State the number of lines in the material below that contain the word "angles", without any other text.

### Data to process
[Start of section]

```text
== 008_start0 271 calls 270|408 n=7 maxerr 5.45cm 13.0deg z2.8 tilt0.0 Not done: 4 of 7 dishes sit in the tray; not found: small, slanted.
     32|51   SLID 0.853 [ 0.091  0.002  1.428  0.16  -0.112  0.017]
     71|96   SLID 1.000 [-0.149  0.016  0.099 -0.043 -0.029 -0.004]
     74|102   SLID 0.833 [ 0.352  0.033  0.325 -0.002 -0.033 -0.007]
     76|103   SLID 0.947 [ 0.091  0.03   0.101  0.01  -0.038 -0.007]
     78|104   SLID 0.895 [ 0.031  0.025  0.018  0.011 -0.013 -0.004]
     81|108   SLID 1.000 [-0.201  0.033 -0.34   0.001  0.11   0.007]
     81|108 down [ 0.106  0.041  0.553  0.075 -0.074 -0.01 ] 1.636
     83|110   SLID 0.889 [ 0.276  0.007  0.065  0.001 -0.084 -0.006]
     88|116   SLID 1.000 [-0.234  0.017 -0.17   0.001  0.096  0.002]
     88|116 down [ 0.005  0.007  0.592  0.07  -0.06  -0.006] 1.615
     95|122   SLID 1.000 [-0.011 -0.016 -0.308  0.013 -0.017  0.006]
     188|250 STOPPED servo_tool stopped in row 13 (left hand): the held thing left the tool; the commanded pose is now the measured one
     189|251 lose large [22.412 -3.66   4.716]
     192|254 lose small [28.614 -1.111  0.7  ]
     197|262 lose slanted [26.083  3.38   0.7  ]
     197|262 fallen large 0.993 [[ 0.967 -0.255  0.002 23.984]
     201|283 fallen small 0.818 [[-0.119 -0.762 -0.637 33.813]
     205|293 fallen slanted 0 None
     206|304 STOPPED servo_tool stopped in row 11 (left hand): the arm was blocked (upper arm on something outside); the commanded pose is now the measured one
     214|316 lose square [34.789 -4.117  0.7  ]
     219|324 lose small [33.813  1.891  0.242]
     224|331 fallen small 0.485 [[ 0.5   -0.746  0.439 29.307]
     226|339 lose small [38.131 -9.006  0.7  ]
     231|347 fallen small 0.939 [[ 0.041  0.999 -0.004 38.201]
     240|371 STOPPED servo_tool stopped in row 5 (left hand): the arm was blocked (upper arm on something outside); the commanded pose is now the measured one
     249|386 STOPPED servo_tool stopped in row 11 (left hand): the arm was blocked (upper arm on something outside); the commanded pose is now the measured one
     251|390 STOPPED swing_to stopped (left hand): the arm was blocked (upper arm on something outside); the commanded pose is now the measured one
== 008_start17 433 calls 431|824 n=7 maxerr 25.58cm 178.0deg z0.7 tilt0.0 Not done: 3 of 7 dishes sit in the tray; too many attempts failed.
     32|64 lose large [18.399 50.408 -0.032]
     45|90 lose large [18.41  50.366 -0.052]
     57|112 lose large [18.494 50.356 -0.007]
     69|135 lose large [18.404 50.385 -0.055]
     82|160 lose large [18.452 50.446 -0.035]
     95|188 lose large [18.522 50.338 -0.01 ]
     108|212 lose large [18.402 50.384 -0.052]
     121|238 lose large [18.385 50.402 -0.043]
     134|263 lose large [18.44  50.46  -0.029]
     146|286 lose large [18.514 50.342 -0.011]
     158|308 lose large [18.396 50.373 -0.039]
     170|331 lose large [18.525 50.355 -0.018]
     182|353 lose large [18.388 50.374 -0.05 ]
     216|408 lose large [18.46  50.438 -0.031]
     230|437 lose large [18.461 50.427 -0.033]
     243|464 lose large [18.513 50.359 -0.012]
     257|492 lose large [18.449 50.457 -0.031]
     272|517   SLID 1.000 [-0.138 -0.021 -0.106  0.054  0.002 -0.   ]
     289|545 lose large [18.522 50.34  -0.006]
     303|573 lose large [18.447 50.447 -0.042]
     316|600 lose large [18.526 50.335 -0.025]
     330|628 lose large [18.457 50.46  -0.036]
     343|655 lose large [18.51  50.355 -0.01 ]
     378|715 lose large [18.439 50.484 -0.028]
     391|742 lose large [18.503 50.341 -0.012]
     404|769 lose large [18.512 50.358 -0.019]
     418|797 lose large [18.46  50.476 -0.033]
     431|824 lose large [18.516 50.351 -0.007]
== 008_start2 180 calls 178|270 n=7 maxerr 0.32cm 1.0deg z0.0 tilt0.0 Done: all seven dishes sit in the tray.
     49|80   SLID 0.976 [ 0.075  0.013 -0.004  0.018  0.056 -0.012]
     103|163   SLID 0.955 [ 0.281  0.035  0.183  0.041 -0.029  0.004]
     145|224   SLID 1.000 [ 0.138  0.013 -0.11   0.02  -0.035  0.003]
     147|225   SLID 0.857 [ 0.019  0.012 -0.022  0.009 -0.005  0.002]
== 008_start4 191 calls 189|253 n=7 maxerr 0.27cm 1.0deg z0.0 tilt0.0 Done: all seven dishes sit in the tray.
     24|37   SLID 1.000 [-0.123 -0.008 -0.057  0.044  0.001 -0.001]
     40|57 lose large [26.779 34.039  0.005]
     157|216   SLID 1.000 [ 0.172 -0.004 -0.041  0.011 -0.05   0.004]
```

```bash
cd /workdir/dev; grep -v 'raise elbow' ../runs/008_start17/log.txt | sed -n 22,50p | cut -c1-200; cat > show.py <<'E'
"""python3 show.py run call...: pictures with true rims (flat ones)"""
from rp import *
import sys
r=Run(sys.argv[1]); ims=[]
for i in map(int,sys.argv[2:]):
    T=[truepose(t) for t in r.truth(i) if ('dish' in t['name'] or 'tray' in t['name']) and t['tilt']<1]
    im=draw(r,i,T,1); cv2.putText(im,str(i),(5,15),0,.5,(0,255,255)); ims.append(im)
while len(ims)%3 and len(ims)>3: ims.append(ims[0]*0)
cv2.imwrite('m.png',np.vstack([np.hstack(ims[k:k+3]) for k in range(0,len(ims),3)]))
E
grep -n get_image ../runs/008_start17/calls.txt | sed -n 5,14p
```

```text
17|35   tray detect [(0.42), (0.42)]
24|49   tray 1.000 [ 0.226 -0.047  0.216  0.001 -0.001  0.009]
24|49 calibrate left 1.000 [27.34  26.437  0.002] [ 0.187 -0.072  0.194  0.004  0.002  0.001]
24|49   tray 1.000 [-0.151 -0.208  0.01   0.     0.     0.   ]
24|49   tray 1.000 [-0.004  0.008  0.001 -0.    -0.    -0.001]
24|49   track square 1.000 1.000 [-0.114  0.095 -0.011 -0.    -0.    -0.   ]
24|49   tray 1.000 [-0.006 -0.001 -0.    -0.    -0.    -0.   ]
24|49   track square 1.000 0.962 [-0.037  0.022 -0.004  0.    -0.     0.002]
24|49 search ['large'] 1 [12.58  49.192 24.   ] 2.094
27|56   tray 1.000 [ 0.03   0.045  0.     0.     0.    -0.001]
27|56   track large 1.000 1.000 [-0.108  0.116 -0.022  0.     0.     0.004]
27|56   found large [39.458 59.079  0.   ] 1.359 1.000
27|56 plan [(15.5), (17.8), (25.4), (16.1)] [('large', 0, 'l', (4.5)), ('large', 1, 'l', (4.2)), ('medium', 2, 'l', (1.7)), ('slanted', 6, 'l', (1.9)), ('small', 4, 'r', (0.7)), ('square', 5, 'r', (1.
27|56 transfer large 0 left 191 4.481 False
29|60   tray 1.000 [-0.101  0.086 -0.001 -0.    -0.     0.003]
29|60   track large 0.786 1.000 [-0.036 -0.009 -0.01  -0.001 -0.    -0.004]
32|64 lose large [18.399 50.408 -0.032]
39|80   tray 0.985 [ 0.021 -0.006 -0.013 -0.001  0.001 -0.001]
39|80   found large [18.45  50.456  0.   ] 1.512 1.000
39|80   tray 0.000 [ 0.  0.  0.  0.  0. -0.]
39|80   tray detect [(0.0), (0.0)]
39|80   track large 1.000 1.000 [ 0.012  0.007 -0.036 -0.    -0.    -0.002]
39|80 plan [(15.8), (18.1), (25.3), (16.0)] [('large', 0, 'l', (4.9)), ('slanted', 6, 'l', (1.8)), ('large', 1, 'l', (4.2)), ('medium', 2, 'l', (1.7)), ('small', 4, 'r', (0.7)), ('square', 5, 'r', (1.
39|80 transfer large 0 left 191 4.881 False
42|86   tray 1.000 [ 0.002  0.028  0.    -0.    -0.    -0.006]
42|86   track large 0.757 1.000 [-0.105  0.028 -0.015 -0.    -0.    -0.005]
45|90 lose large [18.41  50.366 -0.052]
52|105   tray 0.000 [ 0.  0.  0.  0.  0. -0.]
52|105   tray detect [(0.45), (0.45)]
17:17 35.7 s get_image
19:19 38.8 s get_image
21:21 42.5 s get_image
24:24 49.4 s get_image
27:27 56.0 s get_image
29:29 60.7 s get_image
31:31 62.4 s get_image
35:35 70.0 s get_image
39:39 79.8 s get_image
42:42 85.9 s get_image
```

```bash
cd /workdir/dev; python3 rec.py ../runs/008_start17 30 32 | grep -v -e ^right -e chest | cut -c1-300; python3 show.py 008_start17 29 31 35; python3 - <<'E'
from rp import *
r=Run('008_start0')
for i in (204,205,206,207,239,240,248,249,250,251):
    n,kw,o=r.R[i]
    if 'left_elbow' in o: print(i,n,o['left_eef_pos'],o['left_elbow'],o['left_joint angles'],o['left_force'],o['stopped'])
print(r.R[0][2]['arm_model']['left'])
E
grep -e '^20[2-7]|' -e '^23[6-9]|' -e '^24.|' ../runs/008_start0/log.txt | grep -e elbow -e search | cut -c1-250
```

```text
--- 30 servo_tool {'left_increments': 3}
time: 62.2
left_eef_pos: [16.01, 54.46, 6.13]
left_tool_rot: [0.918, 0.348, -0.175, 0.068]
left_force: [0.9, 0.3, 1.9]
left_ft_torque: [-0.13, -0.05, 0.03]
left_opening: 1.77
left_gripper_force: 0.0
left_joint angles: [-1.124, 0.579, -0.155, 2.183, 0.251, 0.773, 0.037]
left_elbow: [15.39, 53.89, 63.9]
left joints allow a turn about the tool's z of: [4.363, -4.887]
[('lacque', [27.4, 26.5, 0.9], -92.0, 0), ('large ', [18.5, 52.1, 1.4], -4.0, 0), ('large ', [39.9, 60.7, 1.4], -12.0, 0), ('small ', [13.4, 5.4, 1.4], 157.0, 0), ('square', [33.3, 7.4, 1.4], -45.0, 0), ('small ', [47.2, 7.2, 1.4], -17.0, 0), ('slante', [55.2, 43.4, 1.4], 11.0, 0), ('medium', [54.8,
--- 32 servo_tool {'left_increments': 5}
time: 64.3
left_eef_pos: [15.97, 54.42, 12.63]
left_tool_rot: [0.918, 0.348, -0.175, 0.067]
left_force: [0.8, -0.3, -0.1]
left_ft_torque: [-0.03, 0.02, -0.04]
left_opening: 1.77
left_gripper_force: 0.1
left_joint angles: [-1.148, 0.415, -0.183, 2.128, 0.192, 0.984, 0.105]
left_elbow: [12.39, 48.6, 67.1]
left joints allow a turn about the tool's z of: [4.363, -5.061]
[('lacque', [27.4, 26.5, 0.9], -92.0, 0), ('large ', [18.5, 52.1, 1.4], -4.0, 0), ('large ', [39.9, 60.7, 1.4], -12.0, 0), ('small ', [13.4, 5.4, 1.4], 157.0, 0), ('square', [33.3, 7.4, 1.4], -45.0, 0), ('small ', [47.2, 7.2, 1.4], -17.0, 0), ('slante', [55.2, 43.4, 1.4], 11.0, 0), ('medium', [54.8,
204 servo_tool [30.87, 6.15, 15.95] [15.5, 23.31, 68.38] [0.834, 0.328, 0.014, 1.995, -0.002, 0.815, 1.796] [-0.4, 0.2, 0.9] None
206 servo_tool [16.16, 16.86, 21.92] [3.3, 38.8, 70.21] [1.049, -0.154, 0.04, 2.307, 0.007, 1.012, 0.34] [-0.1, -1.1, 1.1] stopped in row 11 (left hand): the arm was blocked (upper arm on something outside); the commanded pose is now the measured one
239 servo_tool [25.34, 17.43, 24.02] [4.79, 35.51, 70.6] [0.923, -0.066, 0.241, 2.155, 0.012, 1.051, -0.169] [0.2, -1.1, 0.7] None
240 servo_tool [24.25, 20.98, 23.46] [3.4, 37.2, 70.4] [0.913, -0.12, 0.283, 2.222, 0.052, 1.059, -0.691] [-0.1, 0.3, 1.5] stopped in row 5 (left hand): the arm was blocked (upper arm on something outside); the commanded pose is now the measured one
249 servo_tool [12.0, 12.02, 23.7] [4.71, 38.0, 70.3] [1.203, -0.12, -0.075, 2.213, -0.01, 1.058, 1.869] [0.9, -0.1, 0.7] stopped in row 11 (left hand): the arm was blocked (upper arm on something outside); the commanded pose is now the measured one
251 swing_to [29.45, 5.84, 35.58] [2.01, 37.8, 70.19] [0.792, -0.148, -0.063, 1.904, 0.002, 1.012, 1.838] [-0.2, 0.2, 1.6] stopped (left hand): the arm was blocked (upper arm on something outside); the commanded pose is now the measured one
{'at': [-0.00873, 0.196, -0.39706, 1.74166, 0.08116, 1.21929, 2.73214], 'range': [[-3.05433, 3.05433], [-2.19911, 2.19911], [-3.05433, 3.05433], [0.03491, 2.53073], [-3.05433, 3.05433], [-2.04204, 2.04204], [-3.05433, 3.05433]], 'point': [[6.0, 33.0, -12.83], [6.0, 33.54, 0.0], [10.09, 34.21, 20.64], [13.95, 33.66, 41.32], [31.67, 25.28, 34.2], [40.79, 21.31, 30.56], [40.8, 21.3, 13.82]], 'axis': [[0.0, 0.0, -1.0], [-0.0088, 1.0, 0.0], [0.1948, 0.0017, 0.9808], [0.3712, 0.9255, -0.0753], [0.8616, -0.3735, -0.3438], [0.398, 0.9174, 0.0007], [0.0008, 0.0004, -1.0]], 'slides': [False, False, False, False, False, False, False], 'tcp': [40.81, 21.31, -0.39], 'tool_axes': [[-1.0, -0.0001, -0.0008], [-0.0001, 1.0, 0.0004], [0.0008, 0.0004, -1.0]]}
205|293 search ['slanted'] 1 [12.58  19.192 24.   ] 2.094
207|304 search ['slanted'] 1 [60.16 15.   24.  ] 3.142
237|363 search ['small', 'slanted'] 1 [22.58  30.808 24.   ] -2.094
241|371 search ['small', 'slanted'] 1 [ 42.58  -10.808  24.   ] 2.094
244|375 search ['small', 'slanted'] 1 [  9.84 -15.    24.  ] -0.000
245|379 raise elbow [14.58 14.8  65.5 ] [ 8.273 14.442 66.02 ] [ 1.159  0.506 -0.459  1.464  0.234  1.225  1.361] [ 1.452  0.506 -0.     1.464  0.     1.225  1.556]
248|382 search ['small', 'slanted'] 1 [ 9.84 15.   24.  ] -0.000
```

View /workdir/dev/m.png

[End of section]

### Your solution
3